According to The Nation, pharmacists in South Dakota are legally allowed to deny a woman a prescription if they have reason to believe it will be used to terminate a pregnancy.

Catholic health-care providers aren’t cagey about the church’s philosophy. Larry Maniscalco, director of Mission Services for Memorial Hospital in Santa Rosa, offers to provide articles and pamphlets, even underlining sections of the directives that apply to reproductive care. Maniscalco readily concedes that an affiliation between Catholic and non-Catholic institutions “usually does result in the loss of reproductive services.”

As for whether a truncated menu of services equals full health care for women, he says, “You have to look at whether it is available elsewhere in the community, and I think it is available in the community.”

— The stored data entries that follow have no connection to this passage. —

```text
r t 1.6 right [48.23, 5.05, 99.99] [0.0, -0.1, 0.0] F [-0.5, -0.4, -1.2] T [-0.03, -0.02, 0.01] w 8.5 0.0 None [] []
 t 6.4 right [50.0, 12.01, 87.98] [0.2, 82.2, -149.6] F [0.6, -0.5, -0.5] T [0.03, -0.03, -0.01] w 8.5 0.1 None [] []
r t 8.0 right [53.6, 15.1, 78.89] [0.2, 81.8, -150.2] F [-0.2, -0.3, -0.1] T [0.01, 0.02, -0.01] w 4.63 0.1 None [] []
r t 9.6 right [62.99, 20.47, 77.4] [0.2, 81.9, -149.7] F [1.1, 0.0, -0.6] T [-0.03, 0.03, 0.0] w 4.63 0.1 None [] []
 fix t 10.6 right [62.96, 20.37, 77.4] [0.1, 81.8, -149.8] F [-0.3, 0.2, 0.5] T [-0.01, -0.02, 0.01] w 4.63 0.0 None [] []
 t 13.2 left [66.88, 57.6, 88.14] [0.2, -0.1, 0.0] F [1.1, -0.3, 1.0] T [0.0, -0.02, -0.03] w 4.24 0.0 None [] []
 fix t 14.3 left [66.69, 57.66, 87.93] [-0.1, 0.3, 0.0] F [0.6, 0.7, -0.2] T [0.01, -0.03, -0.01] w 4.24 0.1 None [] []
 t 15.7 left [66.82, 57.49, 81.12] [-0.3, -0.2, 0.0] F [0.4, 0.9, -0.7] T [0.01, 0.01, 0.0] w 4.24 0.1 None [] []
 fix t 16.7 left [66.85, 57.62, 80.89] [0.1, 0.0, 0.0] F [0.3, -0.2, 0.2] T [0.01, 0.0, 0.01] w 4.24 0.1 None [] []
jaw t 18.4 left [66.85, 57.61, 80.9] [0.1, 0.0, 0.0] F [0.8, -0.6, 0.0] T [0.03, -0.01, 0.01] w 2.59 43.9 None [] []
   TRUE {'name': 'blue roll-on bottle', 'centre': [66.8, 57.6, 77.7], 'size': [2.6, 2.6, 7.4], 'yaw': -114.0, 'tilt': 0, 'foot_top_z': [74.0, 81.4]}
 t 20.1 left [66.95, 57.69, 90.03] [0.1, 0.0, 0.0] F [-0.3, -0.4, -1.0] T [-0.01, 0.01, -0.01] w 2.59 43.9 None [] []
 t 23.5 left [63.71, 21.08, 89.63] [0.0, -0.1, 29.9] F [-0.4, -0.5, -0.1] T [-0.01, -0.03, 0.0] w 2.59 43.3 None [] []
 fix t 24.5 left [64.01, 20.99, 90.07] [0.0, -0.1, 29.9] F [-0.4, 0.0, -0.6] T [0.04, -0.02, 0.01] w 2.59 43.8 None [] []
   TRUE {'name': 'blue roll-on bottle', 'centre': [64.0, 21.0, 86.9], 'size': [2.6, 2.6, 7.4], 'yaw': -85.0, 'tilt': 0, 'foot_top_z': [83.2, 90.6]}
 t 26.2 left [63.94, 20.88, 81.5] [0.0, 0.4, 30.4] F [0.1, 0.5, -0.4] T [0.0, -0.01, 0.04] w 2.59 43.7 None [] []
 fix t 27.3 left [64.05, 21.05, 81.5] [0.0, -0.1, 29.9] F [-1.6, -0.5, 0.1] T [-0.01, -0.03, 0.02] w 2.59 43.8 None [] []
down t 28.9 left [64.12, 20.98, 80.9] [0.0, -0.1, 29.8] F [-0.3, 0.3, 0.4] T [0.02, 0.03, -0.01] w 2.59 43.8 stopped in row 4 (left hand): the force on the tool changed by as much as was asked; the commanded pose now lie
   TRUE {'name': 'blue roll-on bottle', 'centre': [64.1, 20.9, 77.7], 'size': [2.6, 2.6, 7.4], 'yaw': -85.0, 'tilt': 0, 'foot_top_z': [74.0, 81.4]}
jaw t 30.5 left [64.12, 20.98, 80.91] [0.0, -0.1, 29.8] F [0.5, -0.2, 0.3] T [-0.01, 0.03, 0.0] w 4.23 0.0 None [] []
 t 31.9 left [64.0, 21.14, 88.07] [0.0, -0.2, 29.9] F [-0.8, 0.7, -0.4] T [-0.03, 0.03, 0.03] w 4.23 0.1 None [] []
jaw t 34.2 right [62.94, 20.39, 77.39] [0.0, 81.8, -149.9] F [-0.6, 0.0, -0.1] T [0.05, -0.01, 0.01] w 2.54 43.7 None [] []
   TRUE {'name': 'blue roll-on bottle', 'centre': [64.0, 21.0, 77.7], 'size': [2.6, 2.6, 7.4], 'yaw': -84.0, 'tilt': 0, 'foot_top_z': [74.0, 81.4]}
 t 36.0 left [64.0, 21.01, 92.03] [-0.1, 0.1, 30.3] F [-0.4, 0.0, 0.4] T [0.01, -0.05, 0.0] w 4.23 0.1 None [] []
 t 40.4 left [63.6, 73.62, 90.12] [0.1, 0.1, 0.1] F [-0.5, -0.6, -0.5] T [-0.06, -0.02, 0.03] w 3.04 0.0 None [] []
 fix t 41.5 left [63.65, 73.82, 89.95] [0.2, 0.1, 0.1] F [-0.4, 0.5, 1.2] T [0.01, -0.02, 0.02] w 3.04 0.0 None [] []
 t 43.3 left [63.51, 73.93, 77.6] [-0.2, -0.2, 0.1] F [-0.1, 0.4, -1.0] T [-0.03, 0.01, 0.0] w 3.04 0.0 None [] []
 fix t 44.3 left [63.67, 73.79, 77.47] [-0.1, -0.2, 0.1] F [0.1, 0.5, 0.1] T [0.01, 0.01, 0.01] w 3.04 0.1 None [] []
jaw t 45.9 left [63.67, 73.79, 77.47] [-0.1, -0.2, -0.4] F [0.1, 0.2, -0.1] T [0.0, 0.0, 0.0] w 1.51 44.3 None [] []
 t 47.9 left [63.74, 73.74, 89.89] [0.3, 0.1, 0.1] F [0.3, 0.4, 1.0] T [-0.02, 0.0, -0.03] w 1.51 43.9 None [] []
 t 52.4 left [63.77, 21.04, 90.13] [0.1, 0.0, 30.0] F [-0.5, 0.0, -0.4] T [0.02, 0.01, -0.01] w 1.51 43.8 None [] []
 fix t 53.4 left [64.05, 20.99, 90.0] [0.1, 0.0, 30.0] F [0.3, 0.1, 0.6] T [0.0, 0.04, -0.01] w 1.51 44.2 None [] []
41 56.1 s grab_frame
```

One Santa Rosa primary-care physician says that the Catholic Church isn’t the enemy as much as doctors eager to cash in on the partnership gold mine. “The most destructive thing happening in women’s reproductive-health care is that doctors are caving in,” says Dr. Renee Walker. “Catholic hospitals are doing what they’ve done for 2,000 years. The medical world is caving in for financial expediency.

“They sold women down the river because it made financial sense.”

Walker is particularly critical of Primary Care Associates, which merged with Memorial Hospital last year. With more than 50 physicians, the group cares for about 100,000 patients in Sonoma County.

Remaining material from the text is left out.